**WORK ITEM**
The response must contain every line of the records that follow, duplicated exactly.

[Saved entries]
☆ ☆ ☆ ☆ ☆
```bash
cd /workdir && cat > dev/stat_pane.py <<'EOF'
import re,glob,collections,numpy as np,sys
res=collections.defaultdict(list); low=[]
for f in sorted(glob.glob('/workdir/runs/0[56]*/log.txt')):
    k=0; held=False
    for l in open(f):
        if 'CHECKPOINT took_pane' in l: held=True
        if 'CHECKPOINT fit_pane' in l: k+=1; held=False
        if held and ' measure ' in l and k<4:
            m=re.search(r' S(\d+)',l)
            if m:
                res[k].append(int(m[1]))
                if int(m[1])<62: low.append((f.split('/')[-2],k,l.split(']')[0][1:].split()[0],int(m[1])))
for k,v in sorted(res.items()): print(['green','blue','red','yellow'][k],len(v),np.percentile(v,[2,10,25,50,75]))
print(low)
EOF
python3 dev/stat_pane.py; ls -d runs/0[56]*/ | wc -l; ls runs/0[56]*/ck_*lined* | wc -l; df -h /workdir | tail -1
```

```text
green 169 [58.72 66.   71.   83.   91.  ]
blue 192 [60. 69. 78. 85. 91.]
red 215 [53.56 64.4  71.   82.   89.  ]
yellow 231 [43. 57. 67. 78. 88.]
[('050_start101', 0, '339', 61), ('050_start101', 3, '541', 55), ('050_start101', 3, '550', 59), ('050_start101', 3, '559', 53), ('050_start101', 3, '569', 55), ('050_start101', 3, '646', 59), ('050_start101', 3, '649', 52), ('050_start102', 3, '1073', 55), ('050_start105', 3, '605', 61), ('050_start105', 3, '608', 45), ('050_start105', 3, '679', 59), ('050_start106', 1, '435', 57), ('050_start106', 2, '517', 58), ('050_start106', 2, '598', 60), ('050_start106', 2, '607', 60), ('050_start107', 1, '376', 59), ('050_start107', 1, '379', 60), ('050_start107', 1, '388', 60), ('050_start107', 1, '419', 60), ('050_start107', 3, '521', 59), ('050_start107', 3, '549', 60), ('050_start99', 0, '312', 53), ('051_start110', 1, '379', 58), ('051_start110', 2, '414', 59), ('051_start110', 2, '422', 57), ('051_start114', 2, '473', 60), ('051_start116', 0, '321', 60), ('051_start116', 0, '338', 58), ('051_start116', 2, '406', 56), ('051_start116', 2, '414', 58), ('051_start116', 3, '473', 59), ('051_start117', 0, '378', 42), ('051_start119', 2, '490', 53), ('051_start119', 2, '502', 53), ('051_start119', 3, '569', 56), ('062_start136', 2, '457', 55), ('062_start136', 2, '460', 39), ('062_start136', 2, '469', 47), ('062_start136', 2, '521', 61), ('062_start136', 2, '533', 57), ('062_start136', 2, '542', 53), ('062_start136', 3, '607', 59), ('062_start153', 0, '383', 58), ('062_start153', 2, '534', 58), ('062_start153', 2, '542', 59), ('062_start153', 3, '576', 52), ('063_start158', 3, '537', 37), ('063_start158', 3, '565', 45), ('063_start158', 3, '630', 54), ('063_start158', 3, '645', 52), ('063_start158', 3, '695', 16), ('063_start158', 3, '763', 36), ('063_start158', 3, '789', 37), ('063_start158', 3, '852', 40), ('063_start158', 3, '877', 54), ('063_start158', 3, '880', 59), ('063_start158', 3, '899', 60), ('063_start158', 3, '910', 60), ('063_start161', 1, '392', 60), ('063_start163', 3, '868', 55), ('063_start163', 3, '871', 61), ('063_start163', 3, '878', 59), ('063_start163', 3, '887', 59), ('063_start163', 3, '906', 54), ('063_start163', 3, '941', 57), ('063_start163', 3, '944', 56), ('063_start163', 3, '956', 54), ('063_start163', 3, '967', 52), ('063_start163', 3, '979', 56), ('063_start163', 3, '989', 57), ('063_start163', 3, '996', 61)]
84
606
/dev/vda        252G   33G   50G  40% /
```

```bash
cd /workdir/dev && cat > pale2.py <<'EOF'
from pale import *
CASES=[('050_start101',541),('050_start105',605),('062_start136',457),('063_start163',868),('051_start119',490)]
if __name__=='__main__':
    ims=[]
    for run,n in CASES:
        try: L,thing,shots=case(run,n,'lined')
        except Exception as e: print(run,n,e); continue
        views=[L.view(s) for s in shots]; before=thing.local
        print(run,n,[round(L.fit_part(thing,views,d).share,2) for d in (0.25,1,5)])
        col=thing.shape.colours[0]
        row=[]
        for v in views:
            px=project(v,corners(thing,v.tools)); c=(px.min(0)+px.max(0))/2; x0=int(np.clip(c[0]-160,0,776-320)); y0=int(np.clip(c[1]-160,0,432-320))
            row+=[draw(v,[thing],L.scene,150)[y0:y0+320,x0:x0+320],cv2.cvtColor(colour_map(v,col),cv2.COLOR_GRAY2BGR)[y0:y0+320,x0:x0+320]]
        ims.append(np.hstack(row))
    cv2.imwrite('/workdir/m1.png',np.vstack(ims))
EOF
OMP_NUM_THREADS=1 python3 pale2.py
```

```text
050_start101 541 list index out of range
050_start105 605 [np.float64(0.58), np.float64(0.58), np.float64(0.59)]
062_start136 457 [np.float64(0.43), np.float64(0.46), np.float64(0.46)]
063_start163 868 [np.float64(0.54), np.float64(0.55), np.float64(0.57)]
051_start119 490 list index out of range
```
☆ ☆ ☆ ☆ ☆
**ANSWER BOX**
```bash
cd /workdir && cat > dev/stat_pane.py <<'EOF'
import re,glob,collections,numpy as np,sys
res=collections.defaultdict(list); low=[]
for f in sorted(glob.glob('/workdir/runs/0[56]*/log.txt')):
    k=0; held=False
    for l in open(f):
        if 'CHECKPOINT took_pane' in l: held=True
        if 'CHECKPOINT fit_pane' in l: k+=1; held=False
        if held and ' measure ' in l and k<4:
            m=re.search(r' S(\d+)',l)
            if m:
                res[k].append(int(m[1]))
                if int(m[1])<62: low.append((f.split('/')[-2],k,l.split(']')[0][1:].split()[0],int(m[1])))
for k,v in sorted(res.items()): print(['green','blue','red','yellow'][k],len(v),np.percentile(v,[2,10,25,50,75]))
print(low)
EOF
python3 dev/stat_pane.py; ls -d runs/0[56]*/ | wc -l; ls runs/0[56]*/ck_*lined* | wc -l; df -h /workdir | tail -1
```

```text
green 169 [58.72 66.   71.   83.   91.  ]
blue 192 [60. 69. 78. 85. 91.]
red 215 [53.56 64.4  71.   82.   89.  ]
yellow 231 [43. 57. 67. 78. 88.]
[('050_start101', 0, '339', 61), ('050_start101', 3, '541', 55), ('050_start101', 3, '550', 59), ('050_start101', 3, '559', 53), ('050_start101', 3, '569', 55), ('050_start101', 3, '646', 59), ('050_start101', 3, '649', 52), ('050_start102', 3, '1073', 55), ('050_start105', 3, '605', 61), ('050_start105', 3, '608', 45), ('050_start105', 3, '679', 59), ('050_start106', 1, '435', 57), ('050_start106', 2, '517', 58), ('050_start106', 2, '598', 60), ('050_start106', 2, '607', 60), ('050_start107', 1, '376', 59), ('050_start107', 1, '379', 60), ('050_start107', 1, '388', 60), ('050_start107', 1, '419', 60), ('050_start107', 3, '521', 59), ('050_start107', 3, '549', 60), ('050_start99', 0, '312', 53), ('051_start110', 1, '379', 58), ('051_start110', 2, '414', 59), ('051_start110', 2, '422', 57), ('051_start114', 2, '473', 60), ('051_start116', 0, '321', 60), ('051_start116', 0, '338', 58), ('051_start116', 2, '406', 56), ('051_start116', 2, '414', 58), ('051_start116', 3, '473', 59), ('051_start117', 0, '378', 42), ('051_start119', 2, '490', 53), ('051_start119', 2, '502', 53), ('051_start119', 3, '569', 56), ('062_start136', 2, '457', 55), ('062_start136', 2, '460', 39), ('062_start136', 2, '469', 47), ('062_start136', 2, '521', 61), ('062_start136', 2, '533', 57), ('062_start136', 2, '542', 53), ('062_start136', 3, '607', 59), ('062_start153', 0, '383', 58), ('062_start153', 2, '534', 58), ('062_start153', 2, '542', 59), ('062_start153', 3, '576', 52), ('063_start158', 3, '537', 37), ('063_start158', 3, '565', 45), ('063_start158', 3, '630', 54), ('063_start158', 3, '645', 52), ('063_start158', 3, '695', 16), ('063_start158', 3, '763', 36), ('063_start158', 3, '789', 37), ('063_start158', 3, '852', 40), ('063_start158', 3, '877', 54), ('063_start158', 3, '880', 59), ('063_start158', 3, '899', 60), ('063_start158', 3, '910', 60), ('063_start161', 1, '392', 60), ('063_start163', 3, '868', 55), ('063_start163', 3, '871', 61), ('063_start163', 3, '878', 59), ('063_start163', 3, '887', 59), ('063_start163', 3, '906', 54), ('063_start163', 3, '941', 57), ('063_start163', 3, '944', 56), ('063_start163', 3, '956', 54), ('063_start163', 3, '967', 52), ('063_start163', 3, '979', 56), ('063_start163', 3, '989', 57), ('063_start163', 3, '996', 61)]
84
606
/dev/vda        252G   33G   50G  40% /
```

```bash
cd /workdir/dev && cat > pale2.py <<'EOF'
from pale import *
CASES=[('050_start101',541),('050_start105',605),('062_start136',457),('063_start163',868),('051_start119',490)]
if __name__=='__main__':
    ims=[]
    for run,n in CASES:
        try: L,thing,shots=case(run,n,'lined')
        except Exception as e: print(run,n,e); continue
        views=[L.view(s) for s in shots]; before=thing.local
        print(run,n,[round(L.fit_part(thing,views,d).share,2) for d in (0.25,1,5)])
        col=thing.shape.colours[0]
        row=[]
        for v in views:
            px=project(v,corners(thing,v.tools)); c=(px.min(0)+px.max(0))/2; x0=int(np.clip(c[0]-160,0,776-320)); y0=int(np.clip(c[1]-160,0,432-320))
            row+=[draw(v,[thing],L.scene,150)[y0:y0+320,x0:x0+320],cv2.cvtColor(colour_map(v,col),cv2.COLOR_GRAY2BGR)[y0:y0+320,x0:x0+320]]
        ims.append(np.hstack(row))
    cv2.imwrite('/workdir/m1.png',np.vstack(ims))
EOF
OMP_NUM_THREADS=1 python3 pale2.py
```

```text
050_start101 541 list index out of range
050_start105 605 [np.float64(0.58), np.float64(0.58), np.float64(0.59)]
062_start136 457 [np.float64(0.43), np.float64(0.46), np.float64(0.46)]
063_start163 868 [np.float64(0.54), np.float64(0.55), np.float64(0.57)]
051_start119 490 list index out of range
```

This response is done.